Dale has served on many scientific boards and committees, including the Environmental Protection Agency's Scientific Advisory Board Ecological Processes and Effects Committee and its Resources Strategies Committee, the National Science Foundation Panel for Human Dimensions of Global Change and the National Research Council Review Team for Brazilian Institutions.

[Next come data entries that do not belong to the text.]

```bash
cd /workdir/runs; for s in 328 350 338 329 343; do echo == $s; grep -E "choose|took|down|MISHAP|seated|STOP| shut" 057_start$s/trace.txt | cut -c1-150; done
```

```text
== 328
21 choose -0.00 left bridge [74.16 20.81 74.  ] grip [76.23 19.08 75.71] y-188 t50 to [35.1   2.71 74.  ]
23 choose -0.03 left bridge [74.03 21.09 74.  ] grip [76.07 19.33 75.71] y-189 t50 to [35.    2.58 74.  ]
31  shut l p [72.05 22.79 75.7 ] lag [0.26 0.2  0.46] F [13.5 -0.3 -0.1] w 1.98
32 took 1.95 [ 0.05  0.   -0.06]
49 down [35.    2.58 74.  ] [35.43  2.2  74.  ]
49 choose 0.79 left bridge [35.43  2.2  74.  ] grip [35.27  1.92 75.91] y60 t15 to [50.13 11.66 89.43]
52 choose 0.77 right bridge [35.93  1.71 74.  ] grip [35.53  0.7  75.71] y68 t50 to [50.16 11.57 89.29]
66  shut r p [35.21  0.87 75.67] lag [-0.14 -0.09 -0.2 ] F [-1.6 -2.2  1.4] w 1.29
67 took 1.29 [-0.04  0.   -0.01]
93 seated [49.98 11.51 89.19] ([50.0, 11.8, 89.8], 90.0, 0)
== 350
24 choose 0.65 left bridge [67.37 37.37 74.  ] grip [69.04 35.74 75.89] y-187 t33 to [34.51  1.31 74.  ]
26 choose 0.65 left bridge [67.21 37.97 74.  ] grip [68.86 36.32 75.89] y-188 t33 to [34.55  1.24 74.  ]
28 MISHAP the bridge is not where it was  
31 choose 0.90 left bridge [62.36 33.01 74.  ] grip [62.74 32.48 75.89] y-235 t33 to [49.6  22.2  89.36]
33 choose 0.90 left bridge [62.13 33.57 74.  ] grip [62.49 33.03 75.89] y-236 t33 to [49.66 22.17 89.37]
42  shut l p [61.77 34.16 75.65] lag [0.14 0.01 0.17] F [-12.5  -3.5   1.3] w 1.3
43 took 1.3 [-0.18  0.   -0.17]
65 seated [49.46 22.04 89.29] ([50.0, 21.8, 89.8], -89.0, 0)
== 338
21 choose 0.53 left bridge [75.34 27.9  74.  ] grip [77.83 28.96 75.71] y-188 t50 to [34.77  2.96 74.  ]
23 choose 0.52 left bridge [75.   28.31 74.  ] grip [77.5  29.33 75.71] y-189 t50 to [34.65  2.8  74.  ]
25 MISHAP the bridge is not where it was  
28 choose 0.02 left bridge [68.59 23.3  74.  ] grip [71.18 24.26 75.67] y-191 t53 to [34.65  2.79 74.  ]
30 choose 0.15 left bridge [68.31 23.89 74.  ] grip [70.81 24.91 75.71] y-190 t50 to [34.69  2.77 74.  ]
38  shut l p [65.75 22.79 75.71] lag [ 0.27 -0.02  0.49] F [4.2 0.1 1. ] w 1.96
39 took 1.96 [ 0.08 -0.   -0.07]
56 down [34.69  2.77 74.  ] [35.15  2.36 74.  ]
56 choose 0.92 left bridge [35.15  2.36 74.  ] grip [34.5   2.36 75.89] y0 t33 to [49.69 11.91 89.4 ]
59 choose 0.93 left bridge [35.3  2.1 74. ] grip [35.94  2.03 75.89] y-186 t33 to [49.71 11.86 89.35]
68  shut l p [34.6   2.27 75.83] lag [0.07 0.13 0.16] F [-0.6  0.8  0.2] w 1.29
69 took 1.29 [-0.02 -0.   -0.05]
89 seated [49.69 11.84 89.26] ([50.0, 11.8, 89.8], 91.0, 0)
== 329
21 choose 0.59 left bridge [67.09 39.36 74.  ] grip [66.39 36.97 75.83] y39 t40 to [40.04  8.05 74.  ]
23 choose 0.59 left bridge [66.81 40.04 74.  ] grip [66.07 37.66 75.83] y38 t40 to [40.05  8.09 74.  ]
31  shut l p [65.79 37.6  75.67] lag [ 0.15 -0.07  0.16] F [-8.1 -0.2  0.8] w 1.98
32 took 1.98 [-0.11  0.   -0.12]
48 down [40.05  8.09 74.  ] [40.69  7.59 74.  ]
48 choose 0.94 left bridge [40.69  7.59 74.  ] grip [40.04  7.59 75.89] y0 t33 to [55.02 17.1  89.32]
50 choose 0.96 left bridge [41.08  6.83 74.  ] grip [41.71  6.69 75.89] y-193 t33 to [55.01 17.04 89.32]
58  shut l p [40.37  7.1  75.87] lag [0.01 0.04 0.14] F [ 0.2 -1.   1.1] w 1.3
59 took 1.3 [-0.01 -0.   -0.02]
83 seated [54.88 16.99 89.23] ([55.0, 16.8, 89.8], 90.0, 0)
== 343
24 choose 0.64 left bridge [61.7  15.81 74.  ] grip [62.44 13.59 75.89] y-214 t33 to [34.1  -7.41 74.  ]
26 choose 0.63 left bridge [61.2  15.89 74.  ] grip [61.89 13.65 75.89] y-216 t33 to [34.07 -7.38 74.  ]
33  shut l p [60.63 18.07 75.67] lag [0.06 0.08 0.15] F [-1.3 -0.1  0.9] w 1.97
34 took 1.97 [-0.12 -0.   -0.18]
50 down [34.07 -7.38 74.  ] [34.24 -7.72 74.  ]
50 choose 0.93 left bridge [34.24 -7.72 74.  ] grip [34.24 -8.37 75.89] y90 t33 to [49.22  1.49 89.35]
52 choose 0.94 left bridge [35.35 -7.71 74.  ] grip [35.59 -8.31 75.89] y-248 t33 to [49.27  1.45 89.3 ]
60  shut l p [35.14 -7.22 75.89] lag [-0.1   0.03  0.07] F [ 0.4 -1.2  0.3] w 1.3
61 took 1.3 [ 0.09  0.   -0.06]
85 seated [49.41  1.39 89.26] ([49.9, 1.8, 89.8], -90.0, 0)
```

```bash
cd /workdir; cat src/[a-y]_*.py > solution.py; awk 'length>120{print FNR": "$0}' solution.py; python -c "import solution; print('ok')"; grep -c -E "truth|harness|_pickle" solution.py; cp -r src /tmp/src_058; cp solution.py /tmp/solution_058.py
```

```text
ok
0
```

Dale's work has appeared in more than 80 publications and she has been awarded two International Technical Communications Competition Awards for a Scholarly/Professional Article and two Technical Publication Awards from the East Tennessee Chapter of the Society of Technical Communication, in 1991 and 1992.

She earned a bachelor's degree (with honors) in mathematics and a master's degree in mathematics with a minor in ecology from the University of Tennessee, and a doctorate in mathematical ecology (an individualized program) from the University of Washington, Seattle.

She received a Puget Sound Mycological Society Student Fellowship in 1979, a Northwest Science Association Student Award in 1979, and a Ford Fellowship in 1976 and 1977.

Dale lives in Oak Ridge with her husband, Charlie, and their three children.

ORNL, one of DOE's multiprogram national research and development facilities, is managed by Lockheed Martin Energy Systems, which also manages the Oak Ridge K-25 Site and the Oak Ridge Y-12 Plant.